Lungs collected from SARS-CoV-2 Omicron variant-challenged mice were also measured for viral replication as described below53. Specifically, RNA was extracted from virus-infected mouse lungs using Invitrogen TRIzol reagent (Thermo Fisher Scientific) according to the manufacturer’s instructions. In all, 1 μg of total RNA was used as template for the first strand of cDNA. The resulting cDNA was subjected to amplification of selected genes by real-time quantitative PCR (qRT-PCR) using Power SYBR Green PCR Master Mix (Applied Biosystems). Viral nucleocapsid (N) gene was detected using nCOV_N1 primer (Integrated DNA Technologies, 10007031). The expression levels were normalized to glyceraldehyde-3-phosphate dehydrogenase (GAPDH) using the following threshold cycle (CT) equation: ΔCT = CT of the gene of interest − CT of GAPDH. The results are expressed as a ratio to GAPDH calculated as 2−ΔCT.

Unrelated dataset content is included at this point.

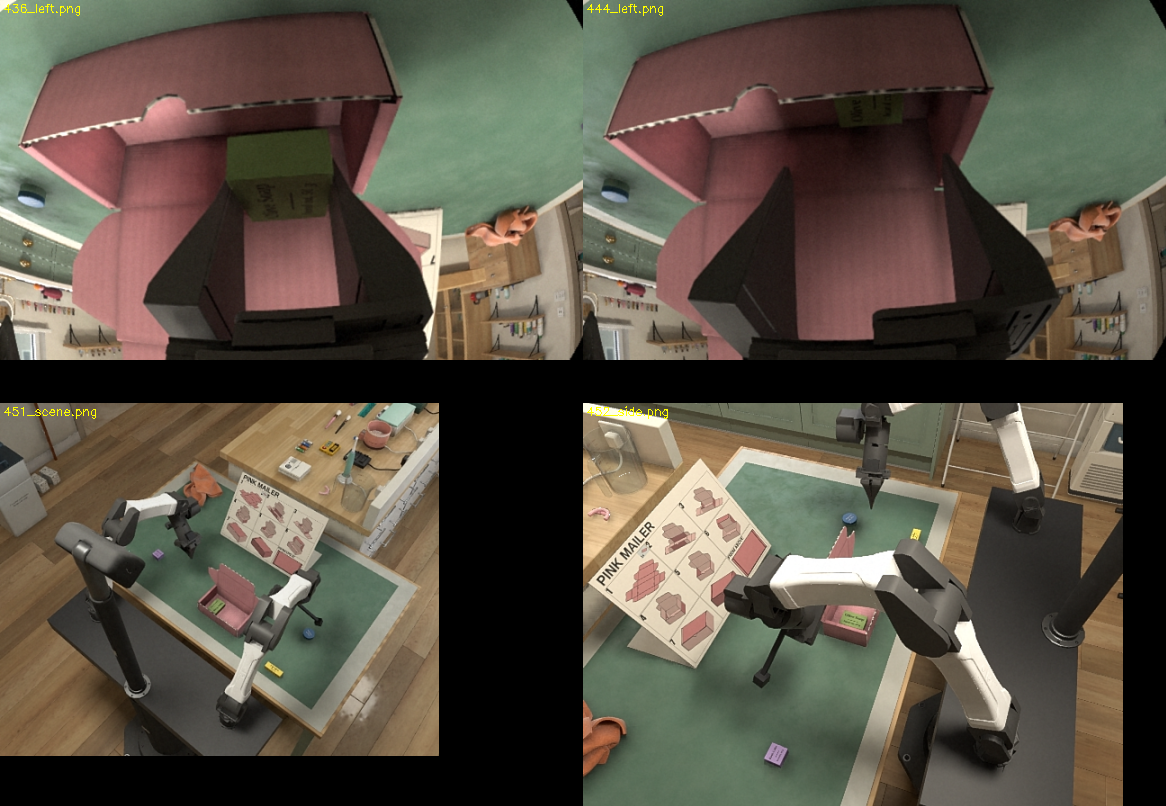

Pathological analysis of lung tissues

Lungs collected from SARS-CoV-2 Delta variant-challenged mice were analyzed for pathological effects. Specifically, paraffin-embedded lung tissue sections were stained using the hematoxylin and eosin (H&E) method, and the relevant slides were examined for pathological effects using a grouped masking approach55. Edema distribution in the lungs were ordinally numbered56, with the scores being reported as 0 (none), 1 (< 25%), 2 (26–50%), 3 (51–75%), and 4 (> 75%) of tissue fields. High resolution images were taken using a BX53 Microscope (DP73 digital camera) and CellSens Dimension software (Olympus).

Statistical analysis

GraphPad Prism 9.0.2 statistical software was used to calculate statistical significances among various vaccination groups. Ordinary one-way ANOVA (Dunnett’s multiple comparison test) was performed to assess statistical significances between S-6P-Delta-RBD and other groups, and Ordinary one-way ANOVA (Tukey’s multiple comparison test) was performed to assess statistical significances among different groups. The respective statistical tests are shown in the related figure legends. *, **, and *** designate P < 0.05, P < 0.01, and P < 0.001, respectively.